Last Updated on May 5, 2015, by eNotes Editorial. Word Count: 456
The narrator wakes up on his last morning in Mary’s place. It is a cold morning, and the heat has gone out. Other tenants of the building protest by banging on the pipes, and this enrages the narrator. He grabs a ceramic “piggy bank” shaped like a caricatured black man and smashes it against the pipes. It shatters, and the narrator feels guilty. He resolves to take the mess away with him and throw it out, regardless of the money.
The narrator joins Mary for a brief breakfast. He gives her a hundred-dollar bill, which she nervously accepts. A horde of roaches comes out of the floor, and Mary and the narrator smash them with their feet and a broom. Once on the street, the narrator drops the package in a garbage can, but is instantly commanded to take it back. The woman of the house lectures him on bad manners and will not listen to his reasonable appeals. He soils his arm in retrieving the package. Next he leaves it on the sidewalk, yet a man follows him for two blocks to give it back to him, amid ludicrous accusations that the narrator was trying to plant incriminating evidence of some kind.
The narrator’s mood turns as he buys the clothes that Brother Jack demanded. The narrator sees an article on the eviction protest, which refers to him in passing. After selecting his new clothes, the narrator finds his new address.

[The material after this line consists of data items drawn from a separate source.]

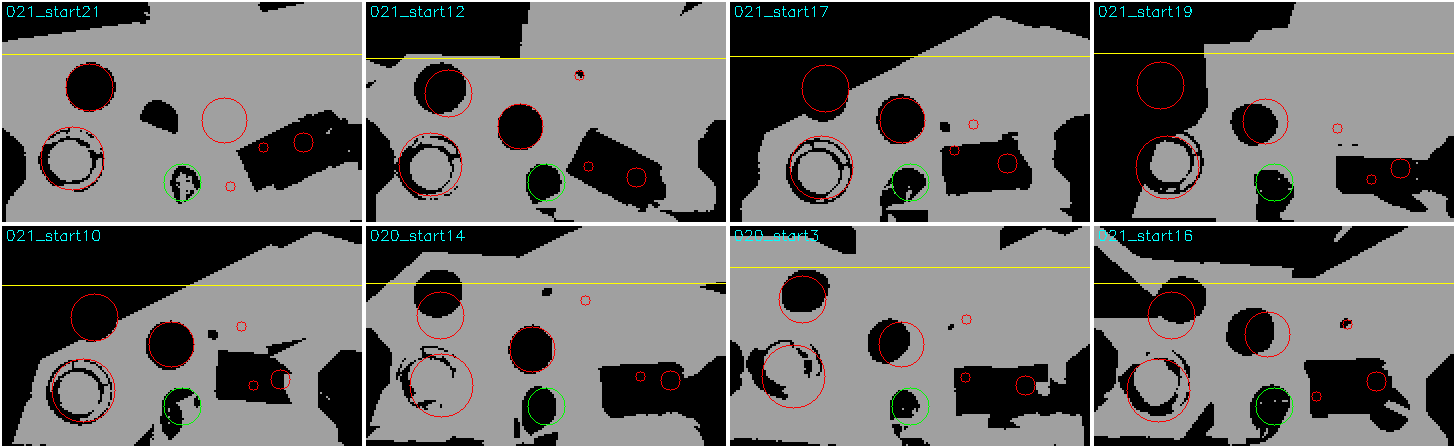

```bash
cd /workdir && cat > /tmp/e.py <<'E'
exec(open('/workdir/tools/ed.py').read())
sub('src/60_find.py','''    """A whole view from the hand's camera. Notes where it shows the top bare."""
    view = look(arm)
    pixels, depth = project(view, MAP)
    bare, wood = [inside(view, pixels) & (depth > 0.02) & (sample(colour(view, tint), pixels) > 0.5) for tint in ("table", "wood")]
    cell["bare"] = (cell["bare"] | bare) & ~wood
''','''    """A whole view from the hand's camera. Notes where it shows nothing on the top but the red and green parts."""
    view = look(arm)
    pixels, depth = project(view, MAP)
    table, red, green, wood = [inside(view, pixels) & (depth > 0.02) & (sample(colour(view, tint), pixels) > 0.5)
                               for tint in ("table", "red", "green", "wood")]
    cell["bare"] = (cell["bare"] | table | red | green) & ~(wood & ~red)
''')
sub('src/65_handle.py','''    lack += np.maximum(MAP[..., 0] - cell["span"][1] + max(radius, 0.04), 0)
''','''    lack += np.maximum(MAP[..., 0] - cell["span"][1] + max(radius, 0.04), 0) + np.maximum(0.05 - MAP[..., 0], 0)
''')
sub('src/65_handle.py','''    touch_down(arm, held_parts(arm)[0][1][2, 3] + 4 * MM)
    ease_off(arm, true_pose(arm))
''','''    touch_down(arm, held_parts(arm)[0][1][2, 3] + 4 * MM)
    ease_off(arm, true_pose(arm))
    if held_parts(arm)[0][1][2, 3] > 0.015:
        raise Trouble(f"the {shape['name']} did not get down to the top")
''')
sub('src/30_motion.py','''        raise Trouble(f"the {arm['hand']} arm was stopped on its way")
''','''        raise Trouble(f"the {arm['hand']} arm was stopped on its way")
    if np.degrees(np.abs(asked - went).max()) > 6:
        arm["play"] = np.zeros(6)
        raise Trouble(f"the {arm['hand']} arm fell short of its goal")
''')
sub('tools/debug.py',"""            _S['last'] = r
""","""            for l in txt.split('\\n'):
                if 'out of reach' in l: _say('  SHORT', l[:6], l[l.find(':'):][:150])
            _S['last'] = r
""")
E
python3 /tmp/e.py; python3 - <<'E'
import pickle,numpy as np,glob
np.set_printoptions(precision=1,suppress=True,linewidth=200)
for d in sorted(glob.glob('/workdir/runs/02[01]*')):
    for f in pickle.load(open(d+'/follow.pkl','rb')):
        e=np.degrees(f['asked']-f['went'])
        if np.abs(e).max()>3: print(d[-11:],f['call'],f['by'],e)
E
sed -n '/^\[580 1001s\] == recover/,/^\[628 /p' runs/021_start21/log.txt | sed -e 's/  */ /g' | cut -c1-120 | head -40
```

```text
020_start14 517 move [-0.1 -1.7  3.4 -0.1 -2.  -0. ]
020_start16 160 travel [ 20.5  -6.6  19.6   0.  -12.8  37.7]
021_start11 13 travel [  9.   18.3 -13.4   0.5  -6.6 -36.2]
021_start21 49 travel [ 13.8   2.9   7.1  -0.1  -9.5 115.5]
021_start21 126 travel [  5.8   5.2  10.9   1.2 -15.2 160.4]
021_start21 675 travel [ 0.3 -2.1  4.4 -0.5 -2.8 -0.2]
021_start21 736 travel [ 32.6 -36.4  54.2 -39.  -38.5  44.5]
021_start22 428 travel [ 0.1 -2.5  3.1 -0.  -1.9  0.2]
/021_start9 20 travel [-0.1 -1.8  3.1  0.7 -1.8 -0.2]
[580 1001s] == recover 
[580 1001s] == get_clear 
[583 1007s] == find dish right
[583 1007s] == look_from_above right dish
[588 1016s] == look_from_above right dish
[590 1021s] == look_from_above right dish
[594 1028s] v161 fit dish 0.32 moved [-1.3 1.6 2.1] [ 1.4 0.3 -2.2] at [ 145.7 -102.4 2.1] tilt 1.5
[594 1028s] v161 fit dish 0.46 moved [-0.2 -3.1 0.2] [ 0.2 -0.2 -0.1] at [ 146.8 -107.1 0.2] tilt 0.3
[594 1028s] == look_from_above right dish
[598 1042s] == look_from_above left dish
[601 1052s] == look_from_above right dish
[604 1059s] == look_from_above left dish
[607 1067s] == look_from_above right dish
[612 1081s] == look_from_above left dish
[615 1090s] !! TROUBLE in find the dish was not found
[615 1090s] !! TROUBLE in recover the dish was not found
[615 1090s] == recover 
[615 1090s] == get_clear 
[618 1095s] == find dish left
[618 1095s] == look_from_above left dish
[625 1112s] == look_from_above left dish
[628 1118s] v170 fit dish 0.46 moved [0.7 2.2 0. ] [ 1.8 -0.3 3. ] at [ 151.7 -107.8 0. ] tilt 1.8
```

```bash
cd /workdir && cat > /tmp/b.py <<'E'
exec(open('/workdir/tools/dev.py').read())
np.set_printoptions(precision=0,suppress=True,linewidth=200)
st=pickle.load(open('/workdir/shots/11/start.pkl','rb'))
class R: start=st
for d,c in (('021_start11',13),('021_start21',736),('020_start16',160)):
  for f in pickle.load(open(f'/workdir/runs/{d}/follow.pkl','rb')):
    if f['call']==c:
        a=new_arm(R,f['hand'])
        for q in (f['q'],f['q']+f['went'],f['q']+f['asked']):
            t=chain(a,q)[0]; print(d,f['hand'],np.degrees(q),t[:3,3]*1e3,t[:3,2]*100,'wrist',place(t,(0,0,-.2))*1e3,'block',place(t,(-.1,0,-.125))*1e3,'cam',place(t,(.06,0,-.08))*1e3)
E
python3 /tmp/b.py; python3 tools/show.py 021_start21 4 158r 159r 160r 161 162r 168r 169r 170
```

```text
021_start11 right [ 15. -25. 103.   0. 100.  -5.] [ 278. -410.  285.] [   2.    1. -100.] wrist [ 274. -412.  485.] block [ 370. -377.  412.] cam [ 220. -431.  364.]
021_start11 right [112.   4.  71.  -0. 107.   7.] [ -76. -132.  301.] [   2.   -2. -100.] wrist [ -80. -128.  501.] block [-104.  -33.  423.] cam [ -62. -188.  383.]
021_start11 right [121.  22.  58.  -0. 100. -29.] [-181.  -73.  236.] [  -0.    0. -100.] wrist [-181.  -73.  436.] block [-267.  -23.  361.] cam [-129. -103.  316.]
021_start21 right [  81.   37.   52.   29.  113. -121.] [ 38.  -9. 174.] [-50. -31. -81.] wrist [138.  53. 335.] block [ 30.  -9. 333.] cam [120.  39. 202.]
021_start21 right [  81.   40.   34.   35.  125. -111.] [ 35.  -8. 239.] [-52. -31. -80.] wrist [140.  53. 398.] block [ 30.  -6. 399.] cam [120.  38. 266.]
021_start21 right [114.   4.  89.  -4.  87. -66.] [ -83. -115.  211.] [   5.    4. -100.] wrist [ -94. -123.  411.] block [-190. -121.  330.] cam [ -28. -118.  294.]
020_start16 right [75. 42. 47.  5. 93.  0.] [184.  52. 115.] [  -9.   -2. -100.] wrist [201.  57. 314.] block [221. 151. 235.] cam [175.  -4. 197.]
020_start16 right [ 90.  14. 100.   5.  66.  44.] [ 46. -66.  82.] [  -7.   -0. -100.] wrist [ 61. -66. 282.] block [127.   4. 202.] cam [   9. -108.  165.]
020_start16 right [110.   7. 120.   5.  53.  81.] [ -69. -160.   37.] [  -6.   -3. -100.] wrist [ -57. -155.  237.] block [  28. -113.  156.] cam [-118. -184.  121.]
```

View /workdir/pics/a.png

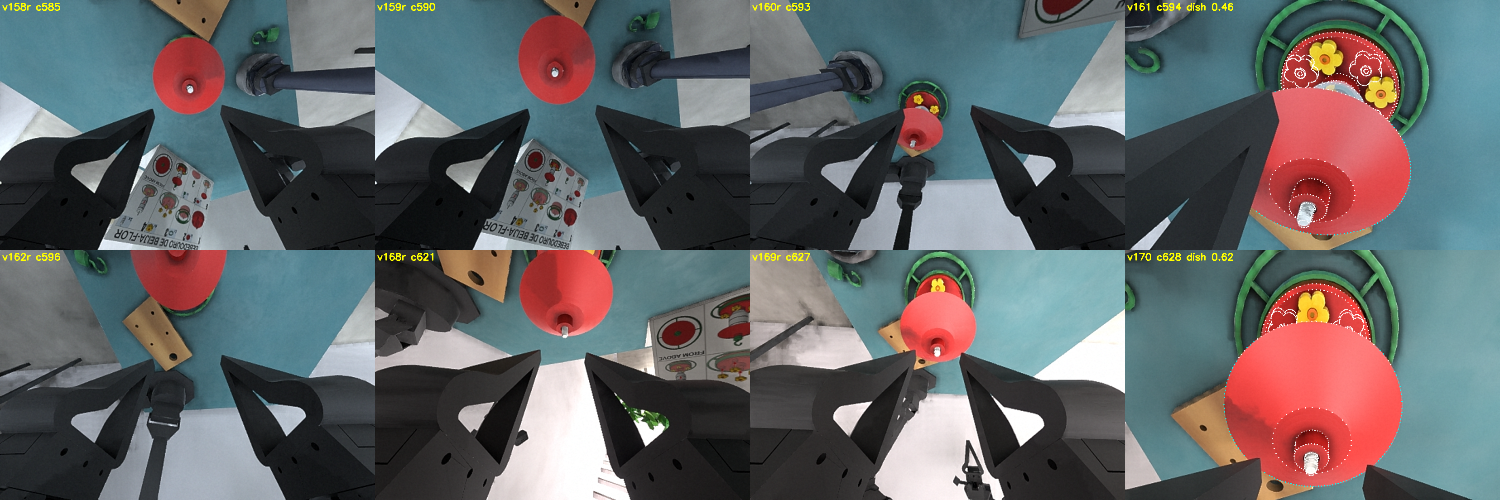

This chapter is filled with symbols of the narrator’s change, from Mary’s friend to whatever role the Brotherhood has in store for him. The little home he had with Mary turns from cosy to grimy on his last morning. Not only does everything go wrong, but much of what happens is full of significance.
First of all, the narrator smashes a representation of the old black man, an object he had lived with but never noticed. Next, in the midst of his guilt about abandoning the life he had at Mary’s, the roaches make their appearance.
Upon leaving Mary’s apartment, the narrator has great difficulty in discarding the package of coins and smashed ceramic. Local black people remind him of his burden and refuse to let him hide it from view, as would be convenient for him.
Having made a real life for himself with Mary, the narrator is trying to change into something else. The world sends its little comments on this day, much like certain catastrophes are interpreted as signs of a god’s displeasure. While this may seem an overly dramatic reading, consider all of the odd details of the chapter, in which the narrator is faced with yet another shift in identity.